Now, dear reader, I abhor the word “synergy.” (Lauv’s face expresses my feelings here.) However, in this case, I just couldn’t avoid it; what ended up happening from Tenaya’s efforts can only be described as “synergistic magic.” (Last glitter gif, I swear.)

The company set up scientific forums during which the R&D and manufacturing teams converged. At first, these forums were dedicated to introducing the research projects the R&D teams were undertaking. However, these assemblies also allowed members of the manufacturing team to start asking questions and demonstrate their own scientific chops, if you will, outside of the manufacturing world. These forums then opened up the spotlight to the manufacturing experts who presented on the why and how of process optimization — and particularly why some science just doesn’t scale. Couple these interactions with upper level executives sharing the many COGs- and manufacturing-related stumbles CGT companies have faced at the regulatory finish line, and the research and manufacturing teams both discovered what Bruce Springsteen has been singing about in “The Ties That Bind.”

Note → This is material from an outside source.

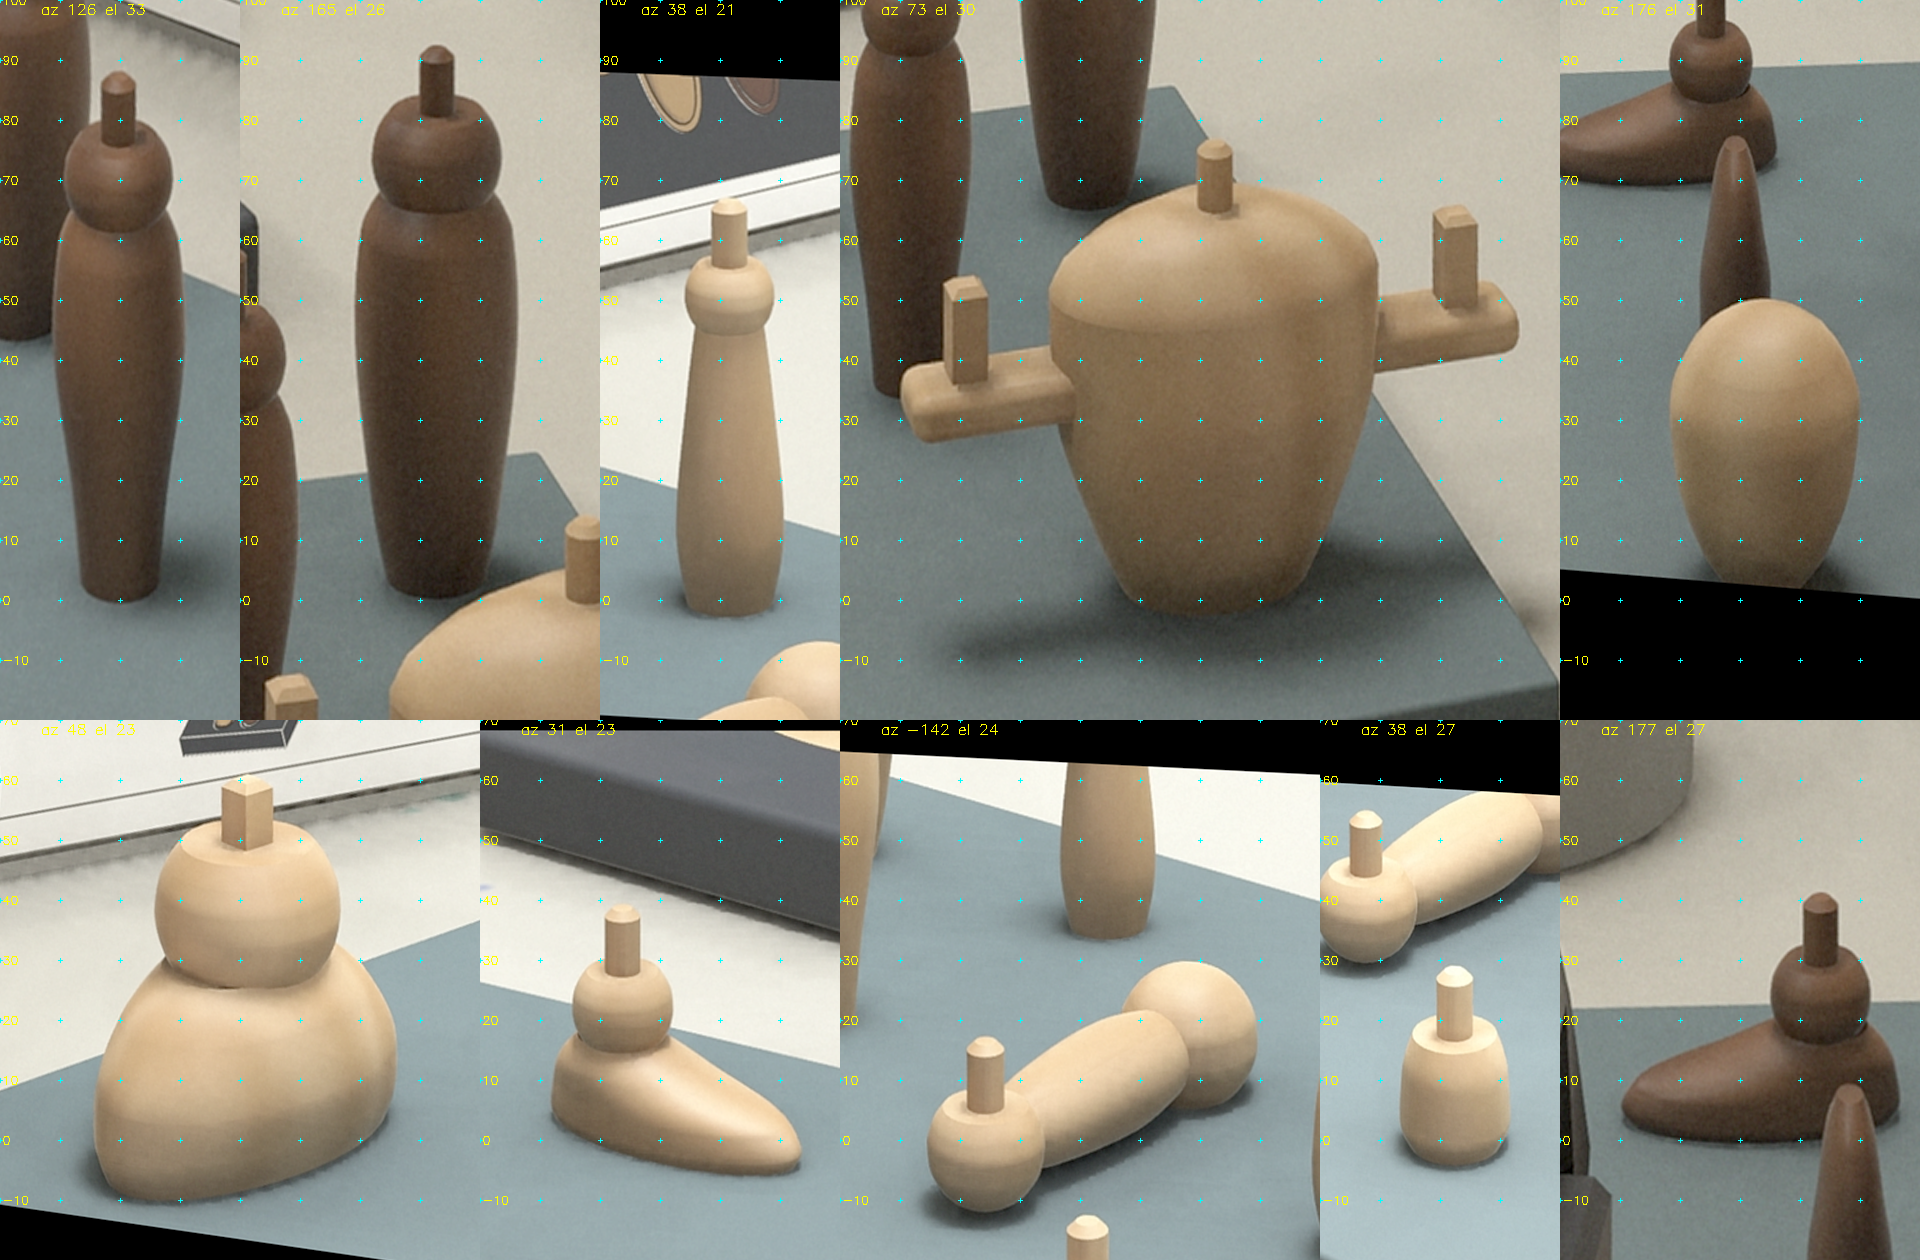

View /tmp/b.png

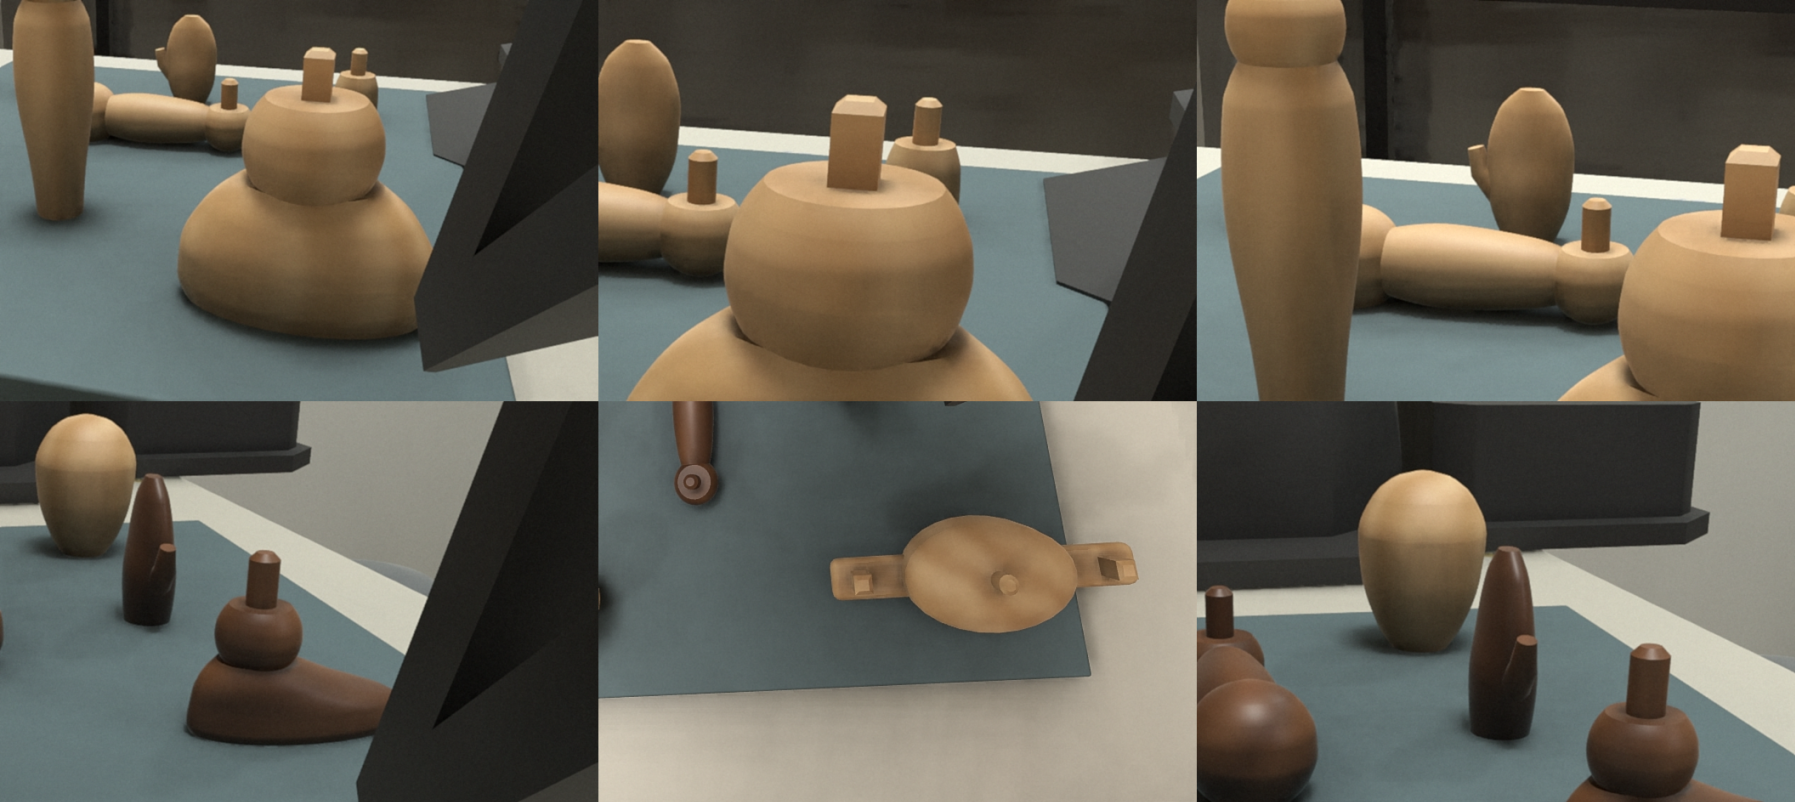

Such forums ultimately encouraged greater coordination and collaboration between research and manufacturing. It wasn’t until Tenaya’s scientists and engineers began having conversations together on how to improve the manufacturing platform as a whole that Ali sat back and said, “Holy moly, we did it.”

“It’s important that manufacturing not be viewed as a commodity,” he concluded. “A CGT company has to build and nurture a culture that appreciates the critical role that manufacturing, along with research, will play in bringing CGTs to more patients. Manufacturing is a science — and a tough science at that — which will only lead to breakthroughs for patients it it’s given the same amount of respect, attention, and investment as a company’s core research.”